Он сидел рядом с ней на переднем сиденье. На нем был старый, но чистый рабочий комбинезон из запасов фабрики. Грязная одежда, пропахшая рыбой и измазанная рвотой, лежала в багажнике «даймлера».
С начала поездки мать не сказала ни слова. Шаса украдкой поглядывал на нее, страшась ее накопленного гнева, не желая привлекать к себе внимание и в то же время не в состоянии не смотреть.
Она сняла шляпку, и ее густые черные волосы, коротко подстриженные в модном итонском стиле, развевал ветер. Они блестели, как промытый антрацит.
– Кто начал? – неожиданно спросила она, не отводя взгляда от дороги.
Шаса задумался.
– Не знаю. Я его ударил, но…
Он замолчал. Горло еще болело.
– И что же? – настаивала она.
– Все было как будто заранее предопределено. Мы посмотрели друг на друга и поняли, что будем драться. – Она молчала, и Шаса вяло закончил: – Он меня обозвал.
– Как?
– Не могу повторить. Грубо.
– Я спросила: как?
Говорила она спокойно и негромко, но он расслышал опасную хрипотцу.
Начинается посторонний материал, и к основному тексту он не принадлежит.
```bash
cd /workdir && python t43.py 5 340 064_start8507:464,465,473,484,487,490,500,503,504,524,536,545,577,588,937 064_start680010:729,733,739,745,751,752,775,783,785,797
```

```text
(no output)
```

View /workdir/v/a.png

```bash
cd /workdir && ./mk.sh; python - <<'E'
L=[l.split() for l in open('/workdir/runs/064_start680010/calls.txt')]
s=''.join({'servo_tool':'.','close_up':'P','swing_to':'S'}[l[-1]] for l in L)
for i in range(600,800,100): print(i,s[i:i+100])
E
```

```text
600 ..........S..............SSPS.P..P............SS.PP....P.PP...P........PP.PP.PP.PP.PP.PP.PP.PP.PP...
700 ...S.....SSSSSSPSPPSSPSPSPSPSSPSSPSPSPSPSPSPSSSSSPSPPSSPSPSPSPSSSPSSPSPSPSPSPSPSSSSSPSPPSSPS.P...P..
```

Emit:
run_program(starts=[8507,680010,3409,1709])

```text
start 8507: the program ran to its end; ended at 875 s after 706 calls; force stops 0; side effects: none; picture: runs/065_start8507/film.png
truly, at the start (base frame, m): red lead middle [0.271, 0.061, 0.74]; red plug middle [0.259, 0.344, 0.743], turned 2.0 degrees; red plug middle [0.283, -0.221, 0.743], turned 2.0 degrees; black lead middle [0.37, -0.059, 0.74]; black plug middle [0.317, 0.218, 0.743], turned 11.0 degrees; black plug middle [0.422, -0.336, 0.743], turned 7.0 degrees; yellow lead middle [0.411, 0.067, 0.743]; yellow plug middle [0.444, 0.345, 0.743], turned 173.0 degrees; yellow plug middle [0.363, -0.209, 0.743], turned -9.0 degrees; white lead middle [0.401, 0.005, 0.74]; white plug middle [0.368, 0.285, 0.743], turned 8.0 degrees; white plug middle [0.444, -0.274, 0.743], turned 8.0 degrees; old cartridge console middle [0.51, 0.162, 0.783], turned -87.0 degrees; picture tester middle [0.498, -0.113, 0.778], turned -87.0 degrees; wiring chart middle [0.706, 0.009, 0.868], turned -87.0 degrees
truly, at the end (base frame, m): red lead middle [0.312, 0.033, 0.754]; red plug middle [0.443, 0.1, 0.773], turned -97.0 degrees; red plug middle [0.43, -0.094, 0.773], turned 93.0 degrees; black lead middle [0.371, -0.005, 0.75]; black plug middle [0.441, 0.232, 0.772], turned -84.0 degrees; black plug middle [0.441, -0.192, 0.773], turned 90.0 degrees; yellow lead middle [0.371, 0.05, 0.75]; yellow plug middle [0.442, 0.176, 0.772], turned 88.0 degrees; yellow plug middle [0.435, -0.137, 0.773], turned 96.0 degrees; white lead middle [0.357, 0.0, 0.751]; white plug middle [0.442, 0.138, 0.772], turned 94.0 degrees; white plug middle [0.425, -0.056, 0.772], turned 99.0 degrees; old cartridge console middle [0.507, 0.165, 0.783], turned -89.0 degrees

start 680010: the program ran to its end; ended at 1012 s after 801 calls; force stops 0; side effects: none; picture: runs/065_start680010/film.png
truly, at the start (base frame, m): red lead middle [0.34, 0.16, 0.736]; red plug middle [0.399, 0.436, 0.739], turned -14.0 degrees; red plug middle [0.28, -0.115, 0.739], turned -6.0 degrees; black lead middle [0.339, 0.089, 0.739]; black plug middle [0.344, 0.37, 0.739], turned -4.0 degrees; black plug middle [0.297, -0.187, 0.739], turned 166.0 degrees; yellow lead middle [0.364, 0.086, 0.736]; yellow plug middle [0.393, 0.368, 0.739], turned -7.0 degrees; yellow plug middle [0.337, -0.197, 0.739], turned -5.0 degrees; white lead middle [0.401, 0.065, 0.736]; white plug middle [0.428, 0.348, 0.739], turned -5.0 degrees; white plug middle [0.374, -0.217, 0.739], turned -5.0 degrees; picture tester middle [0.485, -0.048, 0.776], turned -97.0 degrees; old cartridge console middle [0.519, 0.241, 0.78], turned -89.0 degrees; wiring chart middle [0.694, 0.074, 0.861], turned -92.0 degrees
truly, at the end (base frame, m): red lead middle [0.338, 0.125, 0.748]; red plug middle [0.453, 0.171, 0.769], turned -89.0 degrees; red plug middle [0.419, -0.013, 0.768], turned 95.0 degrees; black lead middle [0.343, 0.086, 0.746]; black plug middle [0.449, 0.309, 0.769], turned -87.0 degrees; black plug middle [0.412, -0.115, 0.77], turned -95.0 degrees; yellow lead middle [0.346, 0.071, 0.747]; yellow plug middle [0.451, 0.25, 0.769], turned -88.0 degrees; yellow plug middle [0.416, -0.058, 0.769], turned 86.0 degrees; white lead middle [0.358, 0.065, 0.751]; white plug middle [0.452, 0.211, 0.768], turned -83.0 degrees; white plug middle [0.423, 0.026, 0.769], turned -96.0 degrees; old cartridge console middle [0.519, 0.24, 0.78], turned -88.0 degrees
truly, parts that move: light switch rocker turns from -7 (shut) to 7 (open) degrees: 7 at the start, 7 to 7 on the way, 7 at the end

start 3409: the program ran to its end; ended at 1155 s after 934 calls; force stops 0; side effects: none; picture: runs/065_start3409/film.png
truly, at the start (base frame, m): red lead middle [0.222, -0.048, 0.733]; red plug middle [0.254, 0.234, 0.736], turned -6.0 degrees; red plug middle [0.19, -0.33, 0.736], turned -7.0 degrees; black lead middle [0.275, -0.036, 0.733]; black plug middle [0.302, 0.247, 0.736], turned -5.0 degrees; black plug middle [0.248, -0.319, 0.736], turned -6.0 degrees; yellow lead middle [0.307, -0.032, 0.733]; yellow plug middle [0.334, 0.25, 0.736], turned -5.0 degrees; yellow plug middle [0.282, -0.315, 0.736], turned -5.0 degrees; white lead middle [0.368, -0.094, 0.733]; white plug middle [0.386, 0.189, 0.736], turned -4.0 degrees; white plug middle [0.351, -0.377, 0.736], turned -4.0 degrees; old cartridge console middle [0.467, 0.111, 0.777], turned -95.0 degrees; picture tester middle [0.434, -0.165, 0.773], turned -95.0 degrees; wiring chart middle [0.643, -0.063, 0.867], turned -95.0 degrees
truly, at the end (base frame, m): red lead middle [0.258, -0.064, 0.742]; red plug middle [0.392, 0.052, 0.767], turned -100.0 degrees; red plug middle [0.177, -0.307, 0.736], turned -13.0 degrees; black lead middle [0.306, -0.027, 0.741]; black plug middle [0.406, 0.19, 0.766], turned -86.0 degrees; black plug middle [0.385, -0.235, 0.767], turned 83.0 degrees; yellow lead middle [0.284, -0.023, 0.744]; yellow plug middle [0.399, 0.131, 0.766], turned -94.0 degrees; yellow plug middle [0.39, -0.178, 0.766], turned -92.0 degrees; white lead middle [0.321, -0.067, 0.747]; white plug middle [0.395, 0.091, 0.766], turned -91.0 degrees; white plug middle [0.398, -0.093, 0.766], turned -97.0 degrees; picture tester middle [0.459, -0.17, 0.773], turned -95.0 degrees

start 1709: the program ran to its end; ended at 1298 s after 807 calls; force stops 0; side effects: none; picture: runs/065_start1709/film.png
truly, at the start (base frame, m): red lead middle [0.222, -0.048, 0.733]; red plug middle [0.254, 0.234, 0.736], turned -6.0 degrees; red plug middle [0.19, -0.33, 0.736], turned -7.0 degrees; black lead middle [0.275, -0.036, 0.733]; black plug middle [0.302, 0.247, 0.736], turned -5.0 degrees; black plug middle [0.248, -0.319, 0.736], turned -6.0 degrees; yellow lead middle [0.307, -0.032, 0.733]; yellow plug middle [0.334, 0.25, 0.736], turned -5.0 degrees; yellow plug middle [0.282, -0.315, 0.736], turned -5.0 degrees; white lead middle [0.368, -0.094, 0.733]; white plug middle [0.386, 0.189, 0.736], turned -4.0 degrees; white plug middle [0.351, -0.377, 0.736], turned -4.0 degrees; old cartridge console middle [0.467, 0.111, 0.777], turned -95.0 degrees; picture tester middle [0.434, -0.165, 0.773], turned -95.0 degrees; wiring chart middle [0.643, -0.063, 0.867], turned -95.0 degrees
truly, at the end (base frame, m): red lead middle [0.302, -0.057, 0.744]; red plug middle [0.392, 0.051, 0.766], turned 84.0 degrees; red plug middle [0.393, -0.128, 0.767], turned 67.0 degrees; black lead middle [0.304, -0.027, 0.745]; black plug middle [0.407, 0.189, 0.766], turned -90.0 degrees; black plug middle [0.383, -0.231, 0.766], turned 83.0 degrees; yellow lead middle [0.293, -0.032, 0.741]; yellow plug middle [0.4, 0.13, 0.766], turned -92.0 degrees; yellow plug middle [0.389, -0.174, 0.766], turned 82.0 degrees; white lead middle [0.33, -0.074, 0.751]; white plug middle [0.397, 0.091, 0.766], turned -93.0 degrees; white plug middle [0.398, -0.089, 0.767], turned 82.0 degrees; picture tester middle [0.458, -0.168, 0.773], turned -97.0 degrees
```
– Он назвал меня сотпилем, – торопливо сказал Шаса. Он понизил голос и, устыдившись такого страшного оскорбления, отвернулся, поэтому не заметил, что Сантэн с трудом сдержала улыбку и чуть отвернулась, чтобы он не заметил веселье в ее взгляде.
– Я тебе говорил, что слово грубое, – виновато добавил он.
– И ты его ударил. А ведь он моложе тебя.
Шаса не знал, что он старше, но его не удивило, что мать это знала. Она знала все.
– Может, он и моложе, но он большой африкандерский бык; он по меньшей мере на два дюйма выше меня, – принялся защищаться Шаса.
Сантэн хотелось расспросить, как выглядит ее второй сын. Такой же светловолосый и красивый, как его отец? Какого цвета у него глаза? Но вместо этого она сказала:
– И он побил тебя.
– Я едва не победил, – возразил Шаса. – Закрыл ему глаз и пустил кровь. Я едва не победил.
– Едва не в счет, – ответила она. – В нашей семье нельзя «едва» не выигрывать. Мы просто выигрываем!
Он неловко заерзал и кашлянул, чтобы смягчить боль в горле.
– Нельзя выиграть, если противник больше и сильней тебя, – жалобно сказал Шаса.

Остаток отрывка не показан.